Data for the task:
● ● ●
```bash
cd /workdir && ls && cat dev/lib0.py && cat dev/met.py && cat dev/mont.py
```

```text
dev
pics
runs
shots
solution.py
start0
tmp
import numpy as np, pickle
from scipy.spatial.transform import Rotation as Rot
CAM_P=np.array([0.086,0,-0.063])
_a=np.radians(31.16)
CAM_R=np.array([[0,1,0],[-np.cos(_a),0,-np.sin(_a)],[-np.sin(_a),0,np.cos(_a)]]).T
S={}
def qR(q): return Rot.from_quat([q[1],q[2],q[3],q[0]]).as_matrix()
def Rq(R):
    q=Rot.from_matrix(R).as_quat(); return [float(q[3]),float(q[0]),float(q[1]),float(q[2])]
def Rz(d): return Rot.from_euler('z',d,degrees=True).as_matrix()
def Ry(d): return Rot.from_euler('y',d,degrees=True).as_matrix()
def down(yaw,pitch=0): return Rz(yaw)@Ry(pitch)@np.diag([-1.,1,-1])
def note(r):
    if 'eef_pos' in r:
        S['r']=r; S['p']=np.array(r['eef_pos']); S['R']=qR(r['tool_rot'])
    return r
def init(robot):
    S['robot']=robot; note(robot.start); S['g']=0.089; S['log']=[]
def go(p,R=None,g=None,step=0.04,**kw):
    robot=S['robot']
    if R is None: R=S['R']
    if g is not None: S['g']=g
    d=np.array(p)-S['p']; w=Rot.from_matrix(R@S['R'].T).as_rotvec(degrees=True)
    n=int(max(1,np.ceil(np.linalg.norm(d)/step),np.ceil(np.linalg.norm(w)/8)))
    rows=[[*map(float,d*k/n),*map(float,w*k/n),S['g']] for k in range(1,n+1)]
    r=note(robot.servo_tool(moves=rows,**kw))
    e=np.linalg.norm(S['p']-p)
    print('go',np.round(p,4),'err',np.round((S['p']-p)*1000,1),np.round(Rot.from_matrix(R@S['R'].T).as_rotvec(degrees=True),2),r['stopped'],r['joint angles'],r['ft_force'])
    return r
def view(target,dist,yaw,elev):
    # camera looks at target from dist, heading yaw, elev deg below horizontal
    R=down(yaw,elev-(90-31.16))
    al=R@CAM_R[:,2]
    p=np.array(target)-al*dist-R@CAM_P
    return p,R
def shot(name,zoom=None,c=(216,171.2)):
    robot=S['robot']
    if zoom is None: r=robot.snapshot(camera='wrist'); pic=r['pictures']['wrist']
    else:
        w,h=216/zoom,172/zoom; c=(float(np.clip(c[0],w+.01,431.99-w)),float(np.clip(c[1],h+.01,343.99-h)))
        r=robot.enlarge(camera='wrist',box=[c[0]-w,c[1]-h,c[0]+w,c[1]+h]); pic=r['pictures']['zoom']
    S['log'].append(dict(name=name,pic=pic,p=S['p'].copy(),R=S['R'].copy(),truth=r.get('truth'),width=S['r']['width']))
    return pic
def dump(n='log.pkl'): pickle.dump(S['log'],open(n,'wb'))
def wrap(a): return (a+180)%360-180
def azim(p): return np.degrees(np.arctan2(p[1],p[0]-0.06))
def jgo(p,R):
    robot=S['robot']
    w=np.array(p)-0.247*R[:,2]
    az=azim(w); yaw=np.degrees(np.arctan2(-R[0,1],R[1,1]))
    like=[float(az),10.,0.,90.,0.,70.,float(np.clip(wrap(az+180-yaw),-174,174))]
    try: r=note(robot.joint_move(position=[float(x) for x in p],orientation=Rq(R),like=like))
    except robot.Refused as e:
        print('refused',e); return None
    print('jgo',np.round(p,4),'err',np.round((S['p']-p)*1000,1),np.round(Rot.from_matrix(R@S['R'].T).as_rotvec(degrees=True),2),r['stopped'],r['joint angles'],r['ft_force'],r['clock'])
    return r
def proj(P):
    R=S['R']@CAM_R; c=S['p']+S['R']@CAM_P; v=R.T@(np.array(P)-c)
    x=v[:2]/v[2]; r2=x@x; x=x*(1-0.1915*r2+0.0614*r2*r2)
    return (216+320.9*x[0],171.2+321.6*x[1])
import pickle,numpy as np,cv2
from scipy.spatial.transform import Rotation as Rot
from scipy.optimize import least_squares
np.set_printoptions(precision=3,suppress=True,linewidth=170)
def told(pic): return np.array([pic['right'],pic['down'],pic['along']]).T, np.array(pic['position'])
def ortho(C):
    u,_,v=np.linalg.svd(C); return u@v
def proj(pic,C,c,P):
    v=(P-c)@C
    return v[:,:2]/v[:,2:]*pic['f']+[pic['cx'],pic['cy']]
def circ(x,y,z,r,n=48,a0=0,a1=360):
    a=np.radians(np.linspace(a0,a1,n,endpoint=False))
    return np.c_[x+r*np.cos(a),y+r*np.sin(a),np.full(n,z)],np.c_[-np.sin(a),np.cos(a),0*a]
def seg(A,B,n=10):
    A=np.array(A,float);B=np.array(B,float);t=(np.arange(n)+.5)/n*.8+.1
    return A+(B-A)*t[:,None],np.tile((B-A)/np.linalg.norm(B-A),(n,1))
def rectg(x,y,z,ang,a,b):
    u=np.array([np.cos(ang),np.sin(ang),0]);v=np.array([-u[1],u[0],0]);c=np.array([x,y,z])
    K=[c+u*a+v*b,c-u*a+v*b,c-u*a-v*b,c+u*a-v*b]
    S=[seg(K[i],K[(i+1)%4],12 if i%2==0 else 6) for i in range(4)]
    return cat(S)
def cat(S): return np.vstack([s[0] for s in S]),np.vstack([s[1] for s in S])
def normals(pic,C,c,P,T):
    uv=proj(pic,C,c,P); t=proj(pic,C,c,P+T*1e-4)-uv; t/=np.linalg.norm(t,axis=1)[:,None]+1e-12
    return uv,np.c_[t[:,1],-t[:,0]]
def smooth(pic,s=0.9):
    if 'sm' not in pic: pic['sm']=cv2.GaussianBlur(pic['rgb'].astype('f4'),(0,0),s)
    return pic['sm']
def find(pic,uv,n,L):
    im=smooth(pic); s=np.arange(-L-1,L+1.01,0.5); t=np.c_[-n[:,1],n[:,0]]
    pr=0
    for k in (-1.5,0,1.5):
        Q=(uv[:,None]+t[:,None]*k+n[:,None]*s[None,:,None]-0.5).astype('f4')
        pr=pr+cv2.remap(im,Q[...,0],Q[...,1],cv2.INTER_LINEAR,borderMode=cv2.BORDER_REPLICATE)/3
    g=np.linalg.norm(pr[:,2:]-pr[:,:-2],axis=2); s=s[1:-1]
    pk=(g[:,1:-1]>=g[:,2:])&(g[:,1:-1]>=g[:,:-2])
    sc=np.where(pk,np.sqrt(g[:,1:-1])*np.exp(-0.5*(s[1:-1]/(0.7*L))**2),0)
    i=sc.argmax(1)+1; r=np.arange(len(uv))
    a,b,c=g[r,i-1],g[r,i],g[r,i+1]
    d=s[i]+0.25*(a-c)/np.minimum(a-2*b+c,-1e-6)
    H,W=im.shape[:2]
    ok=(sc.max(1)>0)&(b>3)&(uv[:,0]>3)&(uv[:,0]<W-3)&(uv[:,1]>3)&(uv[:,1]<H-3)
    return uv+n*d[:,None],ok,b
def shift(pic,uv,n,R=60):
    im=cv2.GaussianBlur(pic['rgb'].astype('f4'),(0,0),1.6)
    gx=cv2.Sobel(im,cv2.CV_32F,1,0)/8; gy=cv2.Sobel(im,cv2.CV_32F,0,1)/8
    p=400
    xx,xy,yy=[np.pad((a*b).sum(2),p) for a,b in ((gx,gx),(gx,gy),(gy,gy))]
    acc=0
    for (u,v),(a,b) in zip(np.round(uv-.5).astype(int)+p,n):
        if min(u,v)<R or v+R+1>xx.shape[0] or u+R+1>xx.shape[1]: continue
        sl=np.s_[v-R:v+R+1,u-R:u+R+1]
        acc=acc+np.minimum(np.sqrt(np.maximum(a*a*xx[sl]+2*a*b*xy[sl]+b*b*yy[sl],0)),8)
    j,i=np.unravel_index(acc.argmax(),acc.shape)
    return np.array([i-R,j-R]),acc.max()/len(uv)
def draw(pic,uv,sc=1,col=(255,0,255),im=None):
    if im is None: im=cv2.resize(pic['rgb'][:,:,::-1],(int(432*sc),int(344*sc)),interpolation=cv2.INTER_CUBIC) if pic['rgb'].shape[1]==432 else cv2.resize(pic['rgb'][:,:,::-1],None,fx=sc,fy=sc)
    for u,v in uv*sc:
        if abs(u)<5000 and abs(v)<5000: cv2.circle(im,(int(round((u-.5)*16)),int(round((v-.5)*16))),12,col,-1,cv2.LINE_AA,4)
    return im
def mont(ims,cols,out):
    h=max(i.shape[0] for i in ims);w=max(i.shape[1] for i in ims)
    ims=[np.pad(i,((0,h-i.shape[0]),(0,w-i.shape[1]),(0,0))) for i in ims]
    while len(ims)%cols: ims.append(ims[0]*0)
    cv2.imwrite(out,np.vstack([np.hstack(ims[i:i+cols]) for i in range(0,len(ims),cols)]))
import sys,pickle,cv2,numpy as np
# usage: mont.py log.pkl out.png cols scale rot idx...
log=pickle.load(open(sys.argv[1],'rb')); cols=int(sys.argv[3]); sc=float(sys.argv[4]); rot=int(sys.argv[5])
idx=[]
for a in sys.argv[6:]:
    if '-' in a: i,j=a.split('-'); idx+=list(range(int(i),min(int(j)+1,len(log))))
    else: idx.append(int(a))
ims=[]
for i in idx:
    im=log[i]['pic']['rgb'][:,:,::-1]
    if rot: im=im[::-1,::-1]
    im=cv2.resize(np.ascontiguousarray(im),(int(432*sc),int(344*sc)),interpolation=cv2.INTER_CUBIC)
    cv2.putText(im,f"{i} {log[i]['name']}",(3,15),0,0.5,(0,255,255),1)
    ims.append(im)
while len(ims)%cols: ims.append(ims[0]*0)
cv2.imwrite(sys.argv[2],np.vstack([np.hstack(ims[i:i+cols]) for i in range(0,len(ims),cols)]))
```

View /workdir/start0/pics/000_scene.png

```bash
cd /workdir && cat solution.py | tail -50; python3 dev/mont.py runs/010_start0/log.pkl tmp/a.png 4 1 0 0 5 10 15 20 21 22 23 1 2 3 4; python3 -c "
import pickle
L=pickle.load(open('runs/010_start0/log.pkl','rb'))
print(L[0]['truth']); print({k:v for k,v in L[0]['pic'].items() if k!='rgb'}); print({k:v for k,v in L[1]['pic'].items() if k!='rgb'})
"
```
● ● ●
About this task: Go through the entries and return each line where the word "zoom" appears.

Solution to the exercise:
def shot(name,zoom=None,c=(216,171.2)):
    if zoom is None: r=robot.snapshot(camera='wrist'); pic=r['pictures']['wrist']
        w,h=216/zoom,172/zoom; c=(float(np.clip(c[0],w+.01,431.99-w)),float(np.clip(c[1],h+.01,343.99-h)))
        r=robot.enlarge(camera='wrist',box=[c[0]-w,c[1]-h,c[0]+w,c[1]+h]); pic=r['pictures']['zoom']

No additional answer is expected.